Nearly died twice in two days at the hands of the same student, whom I shall call X.
The first time was Thursday. It was myself and a student flying fingertip exercises on the wing of X and another instructor. We were in a 1.5G gentle, climbing right bank turn and in position, (so slightly higher and in the same plane of motion)when without any warning he bunted his nose down (putting us high and quickly trending towards blind) and rolled quickly towards us. In a fraction of a second we went from being safely in position to rapidly close to death. I knew without thinking that there was no way the instructor in the other airplane could do anything because I could see his hands above the canopy rail, away from the controls. Without hesitation I immediately took the aircraft from my student, rolled left, and pulled for all I was worth. Time slows down in moments of terror as the 'fight or flight' response kicks in. I distinctly remember closing my eyes half way as I waited for the impact, holding my breath and flexing as I was pulling all 5G's the mighty Texan 2 can pull at whatever airspeed we were at. As the moment I felt we would have died passed I eased up on the G's and called "bandit 2 breaking out" per the standards; much relieved I was still there to make the call. The Instructor Pilot in the other aircraft later told me that we came within 2 feet of colliding, and that he too closed his eyes for impact as his canopy filled completely with the dark blue shadow of the belly of my Texan about to crush his skull. Only after he heard the stereotypical world war two fighter sound of a dive bomber peeling away did he open his and utter 'dear Jesus'.

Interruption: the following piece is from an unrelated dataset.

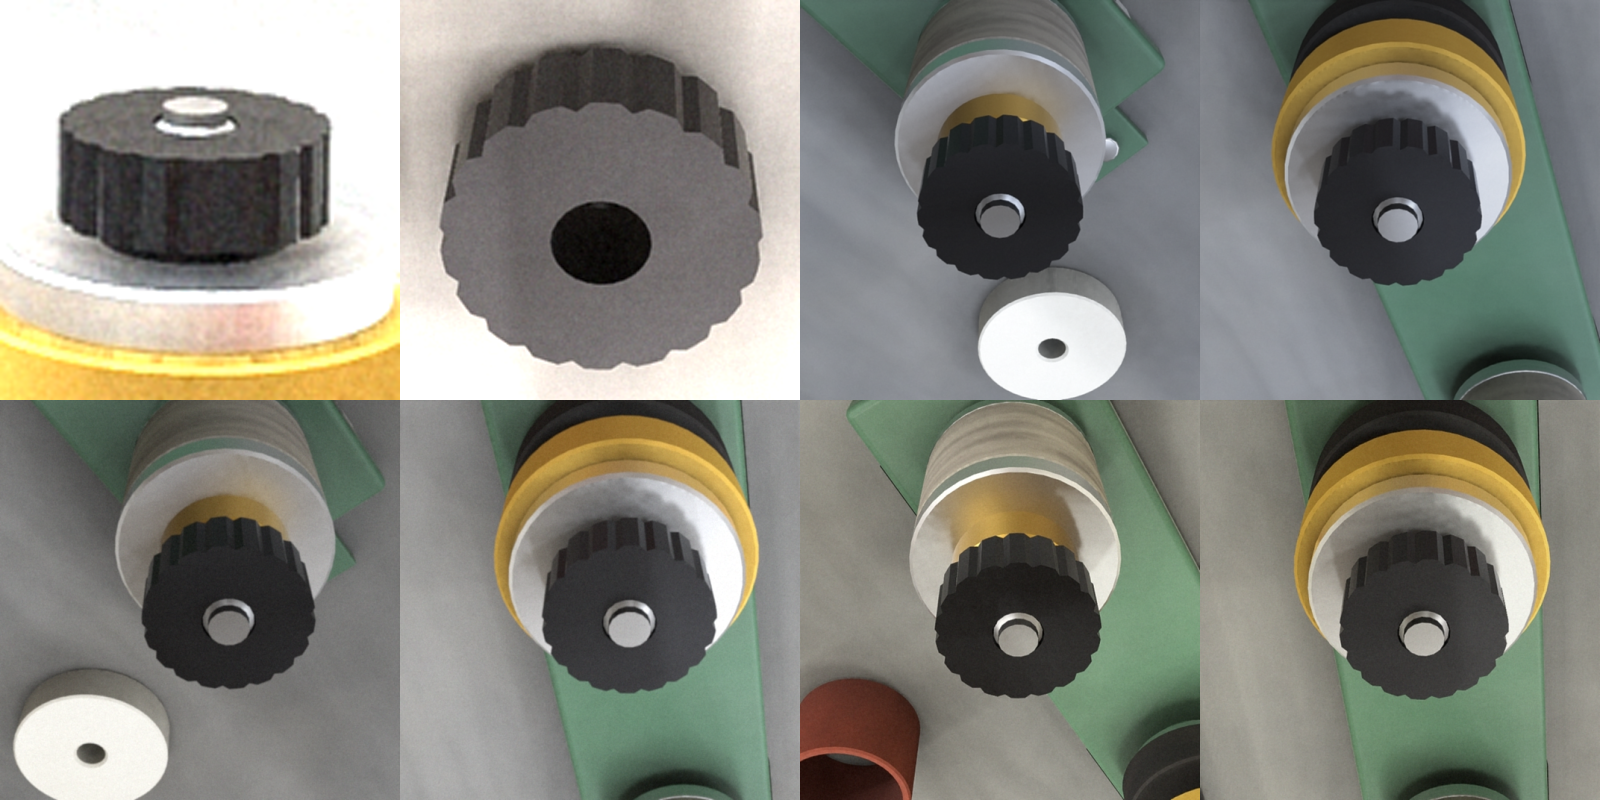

When flying in formation you never should hear the other airplane really... we're in a pressurized canopy, wearing ear plugs and bose quality sound canceling integrated helmet-headphone-mic. You can barely hear your own engine. In the T-38 you only heard the other airplane if it was pitching out and pointing it's twin jet engine exhausts at your cockpit, and that thing is about 3 times as loud as a T-6. So the fact that he heard us just adds to the fact that we were seriously about to crash.
I'm the scheduler for our flight, so it's my decision who instructs whom. I've got a lot of power and control over the training of students and the lives of my fellow instructors. After that ride on Thursday I decided that the only safe solution was to have me in the cockpit of student X. Friday I flew with X.
I have taught a lot of kids how to fly formation. I've successfully instructed international students from Afghanistan and Bangladesh. And up until now those were the most challenging students I've ever worked with. Until student X.
I shit you not, he cannot move his left hand and right hand independently. I know he can or he wouldn't have continued this far in the program. I think he's afraid of the other airplane, or terrified of doing something wrong- thus leaving him either not doing something when he should, or completely over-controlling the aircraft. I made some progress on Friday, but I've never had to work so hard to keep someone from aggressively swapping paint with his classmate. I can't think of an equivalent in the civilian world to what it was like. By this flight he should be able to fly in fingertip (10 foot spacing) doing lazy 8's at 90 degrees of bank at least safely, where he recognizes unsafe closure. no one is expected to do it perfectly yet, but he's only 6 flights away from solo-ing. We spent Friday doing level 30 degree bank turns and it was still life-threatening.
We're flying on Sunday to try to catch up on the time line. This class is supposed to track select on the 28th of September and we're 10 days behind the time-line. I cannot afford to waste instructor availability, but as scheduler I've decided to fly student X only against two other instructors and not against other students for the next two formation rides. At least that will be the safest situation I can possibly make, and the training of all the other studs won't suffer.
I'll post next when he flies formation solo or is kicked out of pilot training for inability to fly formation.

The nice thing about helmets is it hides the horror on our faces.